President of the General Assembly Announces Official Start of the SG Selection Process 15 December 2015

During a press briefing last week, the President of the General Assembly announced that a "joint letter" formally inviting the presentation of candidates for Secretary-General had been circulated to all Member States. The letter, which was signed by the Presidents of the General Assembly and of the Security Council, indicates the first time in the UN's history that there has been a clear and public start date for the selection process.
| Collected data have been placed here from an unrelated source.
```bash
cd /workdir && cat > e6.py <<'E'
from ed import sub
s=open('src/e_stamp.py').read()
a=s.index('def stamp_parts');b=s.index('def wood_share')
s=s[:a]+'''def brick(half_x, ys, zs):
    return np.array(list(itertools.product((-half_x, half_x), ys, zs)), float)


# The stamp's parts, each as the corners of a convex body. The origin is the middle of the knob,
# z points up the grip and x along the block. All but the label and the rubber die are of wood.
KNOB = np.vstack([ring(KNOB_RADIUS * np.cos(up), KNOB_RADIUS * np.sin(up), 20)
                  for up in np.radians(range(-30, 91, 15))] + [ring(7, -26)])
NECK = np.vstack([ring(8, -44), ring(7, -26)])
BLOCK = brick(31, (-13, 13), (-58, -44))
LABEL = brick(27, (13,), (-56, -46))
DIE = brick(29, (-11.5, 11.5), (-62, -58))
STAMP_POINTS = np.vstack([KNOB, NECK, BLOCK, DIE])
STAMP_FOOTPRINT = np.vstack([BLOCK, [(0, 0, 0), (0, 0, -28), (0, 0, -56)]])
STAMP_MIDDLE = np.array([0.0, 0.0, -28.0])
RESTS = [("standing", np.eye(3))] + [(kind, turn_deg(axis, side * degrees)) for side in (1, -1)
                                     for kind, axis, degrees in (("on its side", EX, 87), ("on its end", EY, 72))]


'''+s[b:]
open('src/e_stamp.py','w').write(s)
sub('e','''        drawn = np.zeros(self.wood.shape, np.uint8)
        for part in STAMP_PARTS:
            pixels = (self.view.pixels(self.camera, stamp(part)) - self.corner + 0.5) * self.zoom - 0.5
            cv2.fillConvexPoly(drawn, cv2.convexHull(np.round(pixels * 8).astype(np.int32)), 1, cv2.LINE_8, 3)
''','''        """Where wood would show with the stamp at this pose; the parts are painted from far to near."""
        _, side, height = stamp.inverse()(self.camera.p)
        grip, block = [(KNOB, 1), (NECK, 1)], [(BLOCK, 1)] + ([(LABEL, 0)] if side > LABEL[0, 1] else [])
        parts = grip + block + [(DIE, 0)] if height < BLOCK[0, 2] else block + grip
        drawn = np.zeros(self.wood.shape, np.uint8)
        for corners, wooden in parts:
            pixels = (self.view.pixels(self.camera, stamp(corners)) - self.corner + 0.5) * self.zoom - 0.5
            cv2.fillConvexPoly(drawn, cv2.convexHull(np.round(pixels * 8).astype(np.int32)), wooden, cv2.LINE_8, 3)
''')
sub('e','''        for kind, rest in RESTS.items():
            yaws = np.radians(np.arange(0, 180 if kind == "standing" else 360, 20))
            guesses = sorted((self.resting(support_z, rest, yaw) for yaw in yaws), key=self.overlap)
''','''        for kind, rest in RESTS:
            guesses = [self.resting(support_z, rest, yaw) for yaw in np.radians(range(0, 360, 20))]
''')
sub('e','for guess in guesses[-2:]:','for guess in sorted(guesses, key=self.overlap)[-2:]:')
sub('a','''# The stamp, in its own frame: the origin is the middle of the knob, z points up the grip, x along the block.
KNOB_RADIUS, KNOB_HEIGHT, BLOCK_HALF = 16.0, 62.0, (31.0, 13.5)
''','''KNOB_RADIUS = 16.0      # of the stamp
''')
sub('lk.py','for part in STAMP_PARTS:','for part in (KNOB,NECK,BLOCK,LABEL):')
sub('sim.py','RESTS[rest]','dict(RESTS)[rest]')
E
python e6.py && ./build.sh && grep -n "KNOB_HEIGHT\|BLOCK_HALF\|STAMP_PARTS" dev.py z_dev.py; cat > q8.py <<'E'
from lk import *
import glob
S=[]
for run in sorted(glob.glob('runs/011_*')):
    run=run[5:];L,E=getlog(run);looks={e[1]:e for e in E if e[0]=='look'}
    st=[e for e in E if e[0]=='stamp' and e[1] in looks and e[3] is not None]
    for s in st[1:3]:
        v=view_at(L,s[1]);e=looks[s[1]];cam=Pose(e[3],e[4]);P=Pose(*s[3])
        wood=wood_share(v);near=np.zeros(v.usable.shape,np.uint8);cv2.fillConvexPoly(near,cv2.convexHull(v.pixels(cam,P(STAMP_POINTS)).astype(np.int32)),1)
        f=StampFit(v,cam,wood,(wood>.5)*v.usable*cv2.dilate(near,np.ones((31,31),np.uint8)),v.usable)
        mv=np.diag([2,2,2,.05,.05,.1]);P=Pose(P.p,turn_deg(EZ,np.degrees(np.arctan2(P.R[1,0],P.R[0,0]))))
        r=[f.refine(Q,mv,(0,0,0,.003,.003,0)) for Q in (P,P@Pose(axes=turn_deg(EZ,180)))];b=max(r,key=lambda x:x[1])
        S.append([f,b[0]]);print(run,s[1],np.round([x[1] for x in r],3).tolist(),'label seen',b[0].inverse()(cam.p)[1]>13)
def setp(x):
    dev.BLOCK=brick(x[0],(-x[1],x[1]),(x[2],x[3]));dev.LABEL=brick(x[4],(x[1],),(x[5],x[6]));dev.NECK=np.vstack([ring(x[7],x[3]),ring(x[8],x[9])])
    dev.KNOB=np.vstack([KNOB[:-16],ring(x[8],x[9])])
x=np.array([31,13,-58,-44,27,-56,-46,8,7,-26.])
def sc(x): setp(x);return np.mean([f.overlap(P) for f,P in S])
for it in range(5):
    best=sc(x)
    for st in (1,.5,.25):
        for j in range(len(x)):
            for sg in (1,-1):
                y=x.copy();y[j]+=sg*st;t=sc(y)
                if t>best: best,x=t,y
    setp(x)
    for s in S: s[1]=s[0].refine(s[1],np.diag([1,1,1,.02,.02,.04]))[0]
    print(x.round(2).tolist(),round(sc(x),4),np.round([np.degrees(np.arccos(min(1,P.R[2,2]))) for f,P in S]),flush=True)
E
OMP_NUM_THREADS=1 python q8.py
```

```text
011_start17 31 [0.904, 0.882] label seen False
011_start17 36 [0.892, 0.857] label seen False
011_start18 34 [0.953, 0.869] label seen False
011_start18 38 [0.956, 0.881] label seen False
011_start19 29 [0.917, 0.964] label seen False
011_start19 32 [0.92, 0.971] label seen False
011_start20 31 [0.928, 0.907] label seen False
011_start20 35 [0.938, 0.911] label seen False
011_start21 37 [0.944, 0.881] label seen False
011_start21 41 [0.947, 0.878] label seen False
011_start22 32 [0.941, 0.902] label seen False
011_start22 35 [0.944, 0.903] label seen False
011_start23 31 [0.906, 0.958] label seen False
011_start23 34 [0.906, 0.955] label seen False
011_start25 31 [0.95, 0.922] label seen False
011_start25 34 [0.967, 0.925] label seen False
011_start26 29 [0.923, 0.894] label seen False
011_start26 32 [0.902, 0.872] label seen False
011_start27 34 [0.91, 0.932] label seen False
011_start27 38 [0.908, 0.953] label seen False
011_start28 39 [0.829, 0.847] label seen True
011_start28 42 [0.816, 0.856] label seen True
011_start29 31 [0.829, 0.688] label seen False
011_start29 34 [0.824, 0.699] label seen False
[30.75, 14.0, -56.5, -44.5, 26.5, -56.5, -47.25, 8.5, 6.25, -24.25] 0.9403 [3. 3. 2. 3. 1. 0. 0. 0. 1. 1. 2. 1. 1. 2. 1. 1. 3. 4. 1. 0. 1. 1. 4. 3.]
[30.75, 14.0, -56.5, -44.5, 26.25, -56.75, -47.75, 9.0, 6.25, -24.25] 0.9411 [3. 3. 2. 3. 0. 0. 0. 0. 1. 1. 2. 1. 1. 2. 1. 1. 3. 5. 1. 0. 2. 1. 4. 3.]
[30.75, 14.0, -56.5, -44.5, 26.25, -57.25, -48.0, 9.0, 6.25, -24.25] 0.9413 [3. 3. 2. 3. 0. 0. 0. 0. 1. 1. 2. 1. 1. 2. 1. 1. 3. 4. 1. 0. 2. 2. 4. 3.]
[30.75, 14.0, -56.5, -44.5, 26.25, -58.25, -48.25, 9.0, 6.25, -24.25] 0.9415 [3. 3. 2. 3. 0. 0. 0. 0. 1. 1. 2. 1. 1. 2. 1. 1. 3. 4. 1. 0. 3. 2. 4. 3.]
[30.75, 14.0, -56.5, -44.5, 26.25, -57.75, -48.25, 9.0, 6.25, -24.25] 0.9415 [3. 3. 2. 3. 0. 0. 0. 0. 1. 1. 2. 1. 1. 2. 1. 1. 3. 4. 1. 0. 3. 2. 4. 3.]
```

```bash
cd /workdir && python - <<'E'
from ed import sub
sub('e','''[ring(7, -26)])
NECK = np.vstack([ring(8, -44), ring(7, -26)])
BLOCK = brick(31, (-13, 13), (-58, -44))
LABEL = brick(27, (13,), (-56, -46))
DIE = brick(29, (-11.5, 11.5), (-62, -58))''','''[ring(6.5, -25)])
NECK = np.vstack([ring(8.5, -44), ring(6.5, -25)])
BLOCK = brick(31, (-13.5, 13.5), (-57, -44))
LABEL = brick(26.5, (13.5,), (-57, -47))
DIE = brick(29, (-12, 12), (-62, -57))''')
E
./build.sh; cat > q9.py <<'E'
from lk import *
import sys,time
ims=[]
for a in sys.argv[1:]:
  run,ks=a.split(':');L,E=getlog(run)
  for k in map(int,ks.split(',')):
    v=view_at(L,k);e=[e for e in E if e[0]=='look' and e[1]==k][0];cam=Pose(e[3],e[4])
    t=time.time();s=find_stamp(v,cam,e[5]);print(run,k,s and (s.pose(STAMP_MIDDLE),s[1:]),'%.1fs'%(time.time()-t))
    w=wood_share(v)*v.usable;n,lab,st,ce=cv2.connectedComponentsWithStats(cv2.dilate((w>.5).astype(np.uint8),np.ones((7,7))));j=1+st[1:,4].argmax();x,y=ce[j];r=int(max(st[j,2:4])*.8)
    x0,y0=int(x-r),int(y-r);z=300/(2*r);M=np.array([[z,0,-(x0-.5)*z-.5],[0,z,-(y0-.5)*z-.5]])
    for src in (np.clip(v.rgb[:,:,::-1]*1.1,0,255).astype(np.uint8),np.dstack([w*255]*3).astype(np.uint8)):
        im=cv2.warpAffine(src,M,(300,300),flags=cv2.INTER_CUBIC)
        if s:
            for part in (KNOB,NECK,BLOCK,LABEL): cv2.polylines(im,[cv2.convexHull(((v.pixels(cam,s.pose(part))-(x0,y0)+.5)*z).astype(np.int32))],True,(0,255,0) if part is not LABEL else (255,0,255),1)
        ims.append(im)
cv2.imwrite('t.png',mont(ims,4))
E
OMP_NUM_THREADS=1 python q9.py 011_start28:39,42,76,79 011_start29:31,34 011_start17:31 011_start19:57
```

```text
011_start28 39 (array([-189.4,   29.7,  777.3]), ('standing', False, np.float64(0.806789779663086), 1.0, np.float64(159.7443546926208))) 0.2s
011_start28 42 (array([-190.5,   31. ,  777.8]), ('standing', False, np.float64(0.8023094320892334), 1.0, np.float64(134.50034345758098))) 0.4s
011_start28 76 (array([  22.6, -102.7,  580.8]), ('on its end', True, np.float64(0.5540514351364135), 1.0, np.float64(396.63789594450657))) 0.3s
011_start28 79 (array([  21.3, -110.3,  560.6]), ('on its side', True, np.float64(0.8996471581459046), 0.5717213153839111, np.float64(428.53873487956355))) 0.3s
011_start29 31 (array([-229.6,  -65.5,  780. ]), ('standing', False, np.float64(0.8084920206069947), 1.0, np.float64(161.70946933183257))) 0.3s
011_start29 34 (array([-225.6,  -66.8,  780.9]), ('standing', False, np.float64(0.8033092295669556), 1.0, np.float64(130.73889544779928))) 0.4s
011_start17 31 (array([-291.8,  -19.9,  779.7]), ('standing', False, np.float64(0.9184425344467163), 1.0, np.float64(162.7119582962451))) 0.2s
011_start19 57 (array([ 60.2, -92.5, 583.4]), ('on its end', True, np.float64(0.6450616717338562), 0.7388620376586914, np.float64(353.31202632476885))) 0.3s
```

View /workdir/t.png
More details are available in the New York Times.

The General Assembly first requested that a joint letter to, "start the process of soliciting candidates," be sent to all Member States in its September resolution, A/Res/69/321. Although that resolution was adopted by consensus, drafting a text that was acceptable to the Security Council proved to be a challenge. For more information about these negotiations, visit Security Council Report's "What's in Blue".

Since the joint letter was circulated, at least two candidates have been officially presented by a UN Member State: Vesna Pusic, Foreign Minister of Croatia; and Srgjan Kerim, the former Permanent Representative of Macedonia to the United Nations. As candidates begin to come forward, interest is growing in what qualities the next Secretary-General should have, and how candidates should conduct themselves during the selection process. In a statement, the 1 for 7 Billion civil society campaign urged all candidates to "present publicly their vision and objectives; to refrain from reserving key senior positions for certain member states; and to participate actively in hearings with states and civil society." Meanwhile, Equality Now urges its members to write to the Security Council in support of the "long overdue" election of a woman to be the Secretary-General.

Informal Session Held to Discuss Effectiveness, Accountability of the Office of the PGA 11 December 2015

On 11 December 2015, the co-chairs of the Ad Hoc Working Group on the Revitalization of the General Assembly (AHWG) convened an informal session to discuss "ways to enhance the effectiveness, efficiency and accountability of the work of the Office of the President of the General Assembly."

Although strengthening the office of the PGA has been on the agenda of the AHWG for years, the subject has taken on special resonance in recent months following the corruption allegations against 68th PGA John Ashe.

In response to these allegations, current President Mogens Lykketoft has taken steps to enhance the transparency of his office, such as: disclosing personal financial commitments; publishing online information about contributions to the voluntary trust fund for the Office of the President; providing summaries of his meetings with the President of the Security Council and regional groups; briefing Member States on his travel and activities; and sharing information through blogging and social media.

During the informal session, many Member States expressed support for institutionalizing some or all of these measures, with particular interest in developing a Code of Conduct for the Office of the President of the General Assembly during the next session of the Ad Hoc Working Group. It was suggested that such a Code could be drafted along the lines of the principles put forward by the current President of the General Assembly on his website.

Global Environmental Governance: Paris Agreement Adopted 12 December 2015

On 12 December, the Paris Agreement was adopted by the Conference of the Parties (COP) to the UN Framework Convention on Climate Change (UNFCCC). The long-anticipated agreement aims to keep global temperature rise this century below two degrees Celsius, and addresses adaptation to the impacts of existing climate change as well as emissions reduction. For the details of the agreement, visit the UNFCCC News Room.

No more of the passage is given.